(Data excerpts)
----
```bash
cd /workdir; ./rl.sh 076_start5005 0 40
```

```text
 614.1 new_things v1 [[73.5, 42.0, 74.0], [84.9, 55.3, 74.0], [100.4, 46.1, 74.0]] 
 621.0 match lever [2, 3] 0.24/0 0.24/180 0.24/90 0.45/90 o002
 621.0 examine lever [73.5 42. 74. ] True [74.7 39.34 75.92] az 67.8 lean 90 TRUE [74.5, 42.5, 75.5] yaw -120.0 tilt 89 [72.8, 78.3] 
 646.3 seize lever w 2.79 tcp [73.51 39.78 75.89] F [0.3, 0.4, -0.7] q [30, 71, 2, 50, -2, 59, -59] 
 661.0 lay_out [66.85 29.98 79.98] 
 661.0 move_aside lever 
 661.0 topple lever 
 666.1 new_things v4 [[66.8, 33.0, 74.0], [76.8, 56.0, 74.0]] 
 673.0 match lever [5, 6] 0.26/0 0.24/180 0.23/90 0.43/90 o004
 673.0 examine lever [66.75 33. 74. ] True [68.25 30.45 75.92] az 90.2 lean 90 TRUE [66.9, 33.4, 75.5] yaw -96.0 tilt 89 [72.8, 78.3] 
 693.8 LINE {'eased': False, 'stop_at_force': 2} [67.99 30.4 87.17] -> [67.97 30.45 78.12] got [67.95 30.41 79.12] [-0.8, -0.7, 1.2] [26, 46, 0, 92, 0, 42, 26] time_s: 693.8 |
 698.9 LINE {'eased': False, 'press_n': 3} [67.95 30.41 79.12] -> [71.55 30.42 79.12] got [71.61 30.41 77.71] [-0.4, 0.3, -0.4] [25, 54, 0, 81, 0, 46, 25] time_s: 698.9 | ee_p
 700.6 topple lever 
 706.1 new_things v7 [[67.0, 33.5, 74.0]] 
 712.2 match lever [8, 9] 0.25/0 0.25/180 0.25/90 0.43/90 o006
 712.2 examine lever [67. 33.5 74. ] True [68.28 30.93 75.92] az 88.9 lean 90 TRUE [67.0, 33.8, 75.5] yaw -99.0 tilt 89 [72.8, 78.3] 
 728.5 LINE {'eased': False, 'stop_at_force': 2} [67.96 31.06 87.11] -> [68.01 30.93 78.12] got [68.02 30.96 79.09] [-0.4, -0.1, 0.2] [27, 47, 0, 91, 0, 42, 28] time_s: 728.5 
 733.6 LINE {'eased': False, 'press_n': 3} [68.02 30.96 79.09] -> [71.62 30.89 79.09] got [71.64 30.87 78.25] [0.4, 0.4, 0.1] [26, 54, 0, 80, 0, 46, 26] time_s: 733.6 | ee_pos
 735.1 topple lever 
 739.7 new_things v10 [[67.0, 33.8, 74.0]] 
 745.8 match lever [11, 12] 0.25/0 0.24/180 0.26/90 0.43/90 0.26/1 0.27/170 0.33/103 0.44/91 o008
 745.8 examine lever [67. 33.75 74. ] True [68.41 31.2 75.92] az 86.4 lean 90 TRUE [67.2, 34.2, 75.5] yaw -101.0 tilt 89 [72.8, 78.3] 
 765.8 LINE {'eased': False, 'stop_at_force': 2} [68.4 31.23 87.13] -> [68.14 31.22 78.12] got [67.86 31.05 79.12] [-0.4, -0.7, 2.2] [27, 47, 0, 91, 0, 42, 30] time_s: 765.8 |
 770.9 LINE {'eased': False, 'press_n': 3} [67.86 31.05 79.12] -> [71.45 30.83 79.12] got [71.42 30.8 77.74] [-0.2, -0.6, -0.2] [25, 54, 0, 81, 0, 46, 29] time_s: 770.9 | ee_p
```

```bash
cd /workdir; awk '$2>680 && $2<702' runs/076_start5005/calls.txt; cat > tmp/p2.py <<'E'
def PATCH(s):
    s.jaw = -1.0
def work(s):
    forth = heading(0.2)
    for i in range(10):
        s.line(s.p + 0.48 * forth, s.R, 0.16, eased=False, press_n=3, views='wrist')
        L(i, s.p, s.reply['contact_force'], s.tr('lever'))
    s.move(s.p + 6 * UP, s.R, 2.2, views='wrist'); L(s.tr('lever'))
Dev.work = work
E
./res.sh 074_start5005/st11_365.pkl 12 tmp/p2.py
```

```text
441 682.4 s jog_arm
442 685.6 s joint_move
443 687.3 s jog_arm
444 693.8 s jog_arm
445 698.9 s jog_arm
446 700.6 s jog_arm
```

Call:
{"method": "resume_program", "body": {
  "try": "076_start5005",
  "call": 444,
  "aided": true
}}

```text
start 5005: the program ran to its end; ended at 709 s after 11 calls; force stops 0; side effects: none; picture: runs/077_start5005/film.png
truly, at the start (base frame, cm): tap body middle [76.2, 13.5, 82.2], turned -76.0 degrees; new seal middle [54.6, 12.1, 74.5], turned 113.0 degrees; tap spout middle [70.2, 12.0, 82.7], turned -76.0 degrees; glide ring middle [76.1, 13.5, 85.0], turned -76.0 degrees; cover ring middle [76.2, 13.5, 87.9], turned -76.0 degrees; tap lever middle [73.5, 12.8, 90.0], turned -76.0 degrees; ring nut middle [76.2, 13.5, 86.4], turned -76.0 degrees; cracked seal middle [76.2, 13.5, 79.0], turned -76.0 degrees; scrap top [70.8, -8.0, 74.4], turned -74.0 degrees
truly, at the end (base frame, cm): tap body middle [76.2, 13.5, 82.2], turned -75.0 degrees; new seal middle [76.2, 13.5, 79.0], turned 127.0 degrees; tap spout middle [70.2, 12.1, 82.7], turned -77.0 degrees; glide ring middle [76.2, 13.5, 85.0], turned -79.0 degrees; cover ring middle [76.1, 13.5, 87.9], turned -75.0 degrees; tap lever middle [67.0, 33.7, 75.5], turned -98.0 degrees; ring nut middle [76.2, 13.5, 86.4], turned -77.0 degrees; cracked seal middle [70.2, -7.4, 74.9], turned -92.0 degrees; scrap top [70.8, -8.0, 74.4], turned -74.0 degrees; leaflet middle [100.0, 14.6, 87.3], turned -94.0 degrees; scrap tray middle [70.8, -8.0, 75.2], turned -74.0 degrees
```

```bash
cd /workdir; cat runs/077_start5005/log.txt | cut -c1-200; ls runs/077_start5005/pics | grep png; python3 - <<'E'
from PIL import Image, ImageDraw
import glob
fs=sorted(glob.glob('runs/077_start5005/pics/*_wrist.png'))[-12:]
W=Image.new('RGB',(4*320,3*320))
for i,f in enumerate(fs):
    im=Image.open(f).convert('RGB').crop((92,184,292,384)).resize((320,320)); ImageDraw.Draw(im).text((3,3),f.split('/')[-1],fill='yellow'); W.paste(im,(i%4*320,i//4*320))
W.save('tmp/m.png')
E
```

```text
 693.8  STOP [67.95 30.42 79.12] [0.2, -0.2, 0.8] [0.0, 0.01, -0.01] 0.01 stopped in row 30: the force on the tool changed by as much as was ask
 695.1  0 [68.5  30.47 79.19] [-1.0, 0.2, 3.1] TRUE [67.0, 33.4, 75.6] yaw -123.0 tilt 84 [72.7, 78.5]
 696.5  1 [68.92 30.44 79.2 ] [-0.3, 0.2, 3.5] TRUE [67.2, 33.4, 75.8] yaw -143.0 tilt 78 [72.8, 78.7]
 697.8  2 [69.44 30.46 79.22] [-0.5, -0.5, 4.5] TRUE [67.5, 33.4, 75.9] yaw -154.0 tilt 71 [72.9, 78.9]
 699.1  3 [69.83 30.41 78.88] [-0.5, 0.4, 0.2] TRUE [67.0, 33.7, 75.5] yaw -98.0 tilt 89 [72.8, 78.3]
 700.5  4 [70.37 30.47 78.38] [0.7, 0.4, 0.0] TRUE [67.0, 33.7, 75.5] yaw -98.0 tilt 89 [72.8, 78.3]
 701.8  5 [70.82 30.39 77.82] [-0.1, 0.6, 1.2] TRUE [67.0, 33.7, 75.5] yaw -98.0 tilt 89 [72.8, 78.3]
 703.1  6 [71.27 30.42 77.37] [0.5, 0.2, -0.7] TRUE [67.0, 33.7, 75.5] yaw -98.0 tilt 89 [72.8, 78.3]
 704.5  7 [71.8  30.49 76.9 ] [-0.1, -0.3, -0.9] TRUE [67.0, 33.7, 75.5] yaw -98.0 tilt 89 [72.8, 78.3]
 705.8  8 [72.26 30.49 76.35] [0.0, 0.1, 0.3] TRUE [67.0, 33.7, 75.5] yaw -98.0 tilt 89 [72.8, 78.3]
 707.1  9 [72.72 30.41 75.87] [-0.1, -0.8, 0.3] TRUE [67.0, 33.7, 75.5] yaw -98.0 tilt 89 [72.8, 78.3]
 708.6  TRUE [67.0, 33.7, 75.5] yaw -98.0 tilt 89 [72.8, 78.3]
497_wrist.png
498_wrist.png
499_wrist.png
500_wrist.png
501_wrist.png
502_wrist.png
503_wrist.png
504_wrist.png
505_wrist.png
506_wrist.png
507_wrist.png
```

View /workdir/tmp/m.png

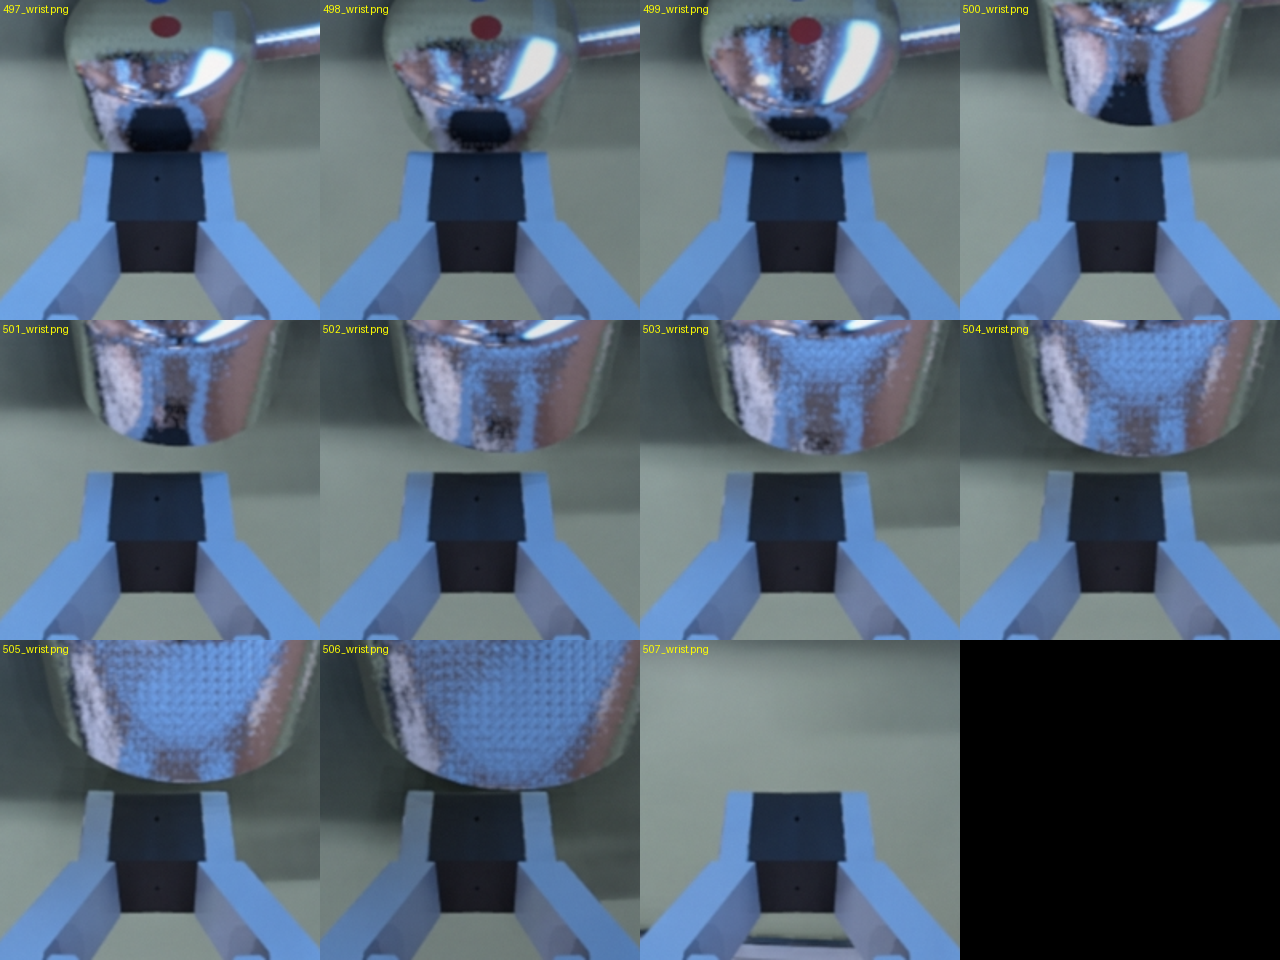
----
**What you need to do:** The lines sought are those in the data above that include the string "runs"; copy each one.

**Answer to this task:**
cd /workdir; awk '$2>680 && $2<702' runs/076_start5005/calls.txt; cat > tmp/p2.py <<'E'
start 5005: the program ran to its end; ended at 709 s after 11 calls; force stops 0; side effects: none; picture: runs/077_start5005/film.png
cd /workdir; cat runs/077_start5005/log.txt | cut -c1-200; ls runs/077_start5005/pics | grep png; python3 - <<'E'
fs=sorted(glob.glob('runs/077_start5005/pics/*_wrist.png'))[-12:]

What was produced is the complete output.